Rompre le silence!

Nous vivons des temps terribles. Des temps marqués par le silence et la férocité.
Turin, où on travaille et meurt comme au 19e siècle. Turin, lumières d’artistes et cuite post-olympique, où on projette de construire des gratte-ciel scintillants et des TAV dévastateurs, où vers une heure du matin, quand court la movida dans des centaines de lieux, il y a celui qui crève horriblement. Le fait est qu’il n’est pas seul, que tous les jours, toutes les heures, toutes les minutes il y a ceux qui risquent de mourir pour vivre, échangeant le risque mortel contre une bouchée de pain qui leur permet de continuer à vivre : et à risquer de mourir. Ils nomment bien-être et richesse nationale le profit des patrons. Il serait temps de changer le sens des mots et de l’histoire, d’appeler richesse la santé, le bien-être et la liberté de tous. Le futur de sept ouvriers de Turin a été effacé par une flamme épouvantable. Il nous l’effacent à tous chaque jour, heure par heure, lorsque nous travaillons pour le profit de ces Messieurs. La férocité du capital, du capital qui exploite et tue, passe trop souvent au second plan : les politiciens et les médias nous offrent chaque jour un ennemi à combattre, étranger, différent, dangereux. Turin, où le massacre de la Thyssenkrupp a démontré la cruelle réalité du quotidien. Partout.

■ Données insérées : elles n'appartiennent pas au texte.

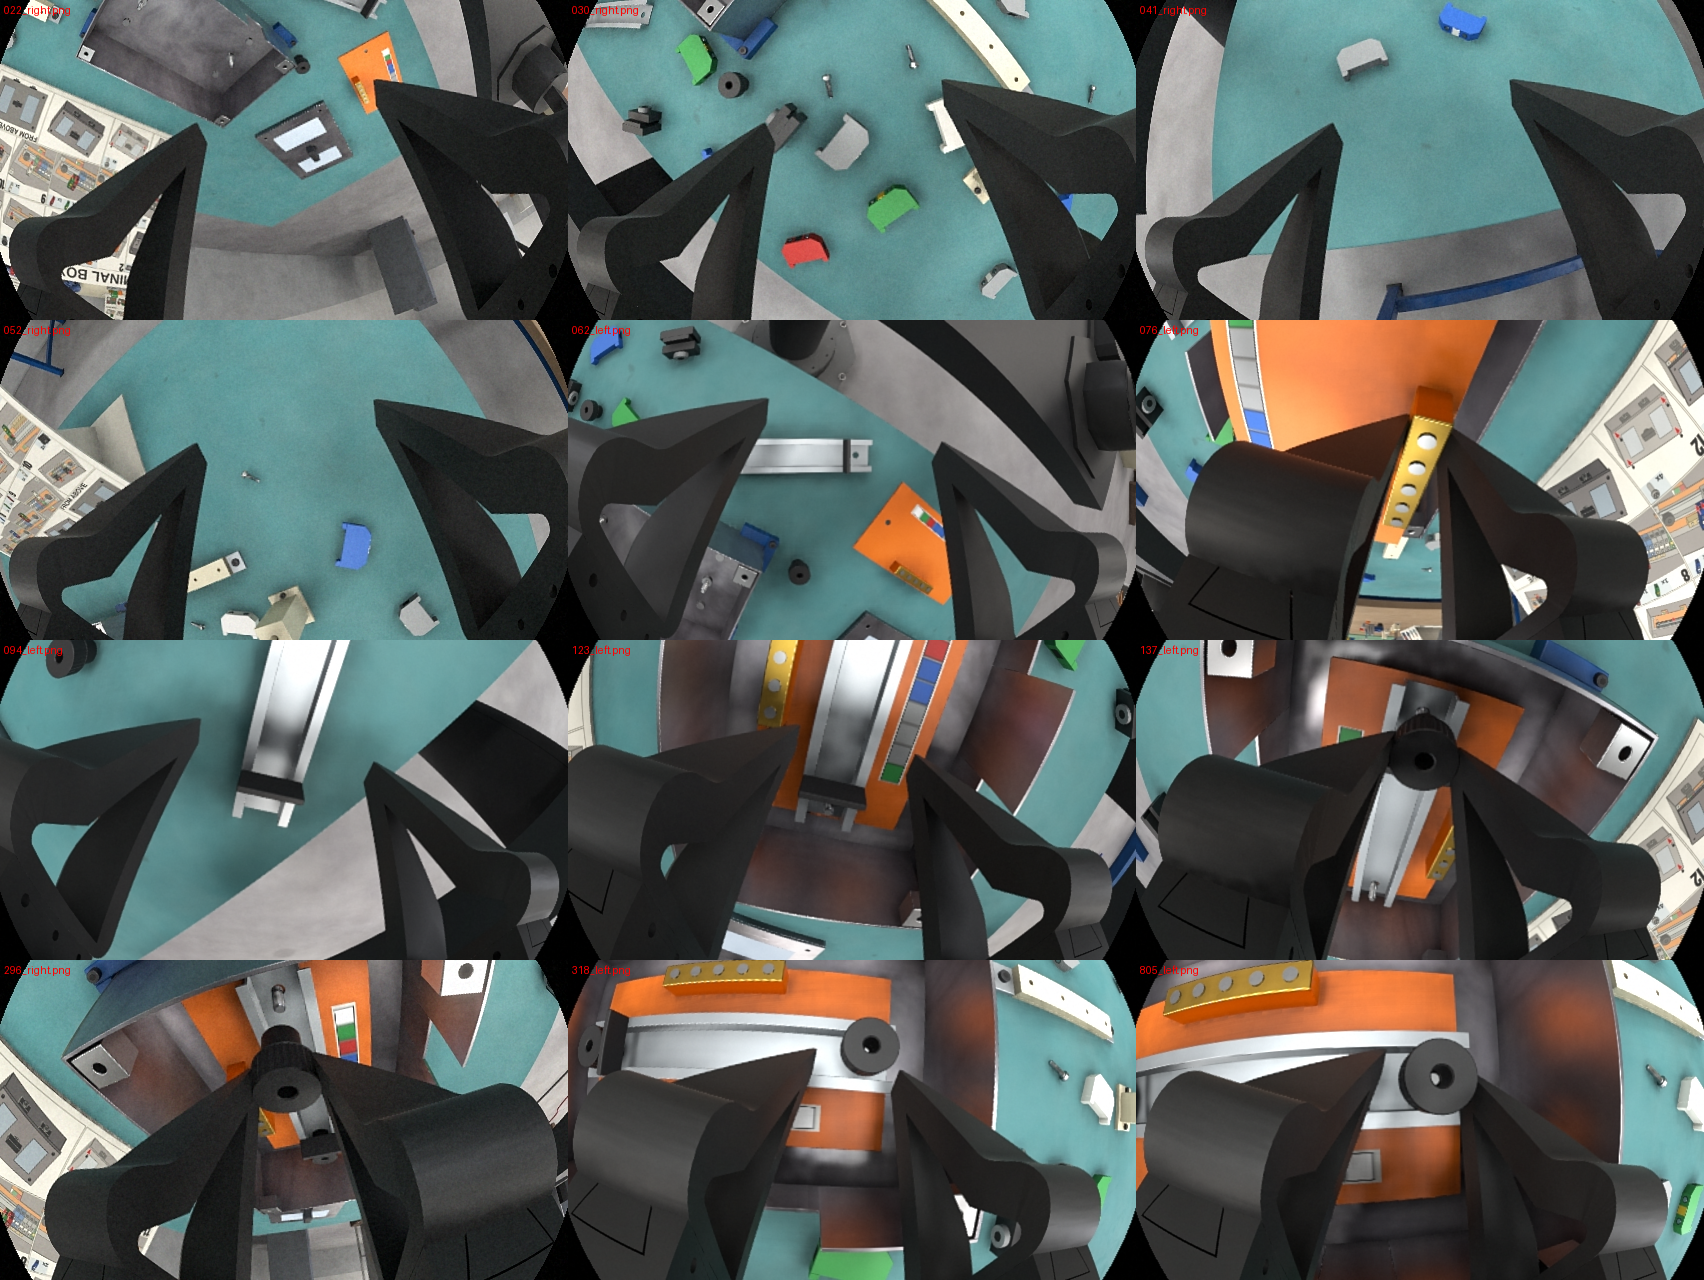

Nous vivons des temps terribles. Des temps marqués par le silence et la férocité.
Turin, où les fascistes brûlent un camp Rom avec des molotov, les médias falsifient, minimisent, jusqu’à inciter à la haine. Dehors, parmi les gens, il y a ceux qui applaudissent pendant que beaucoup, étouffés par l’indifférence, se taisent. Turin, où une femme qui accompagne ses enfants à l’école est tabassée dans la rue. Un fait qui ne devient pas même divers : la femme est Rom. Turin, où en à peine trois ans, huit immigrés sont morts lors de contrôles de police, tandis que se multiplient des meetings racistes et fascistes qui alternent entre manifestations dans les rues et rondes nocturnes contre les immigrés, les Roms, les drogués.

Nous vivons des temps terribles. Des temps marqués par le silence et la férocité.
Turin, où les autorités de la ville saluent les militaires qui partent faire la guerre en Afghanistan, nomment cela «mission de paix» et ça plaît à tous, à ceux de droite et à ceux de gauche qui dépensent des millions pour que «nos» jeunes en uniforme aillent enseigner aux Afghans à gérer prisons, tribunaux et police. La leçon de Bolzaneto et Diaz [où les manifestants ont été torturés à Gênes en juillet 2001], la leçon des tortionnaires et assassins de partout. Turin, où il manque 1800 places de crèche, mais il n’y a pas d’argent. Turin, où on attend 6 mois pour une visite à l’hôpital mais où on trouve toujours l’argent pour payer les militaires qui font sauter les ambulances comme en Irak en 2004.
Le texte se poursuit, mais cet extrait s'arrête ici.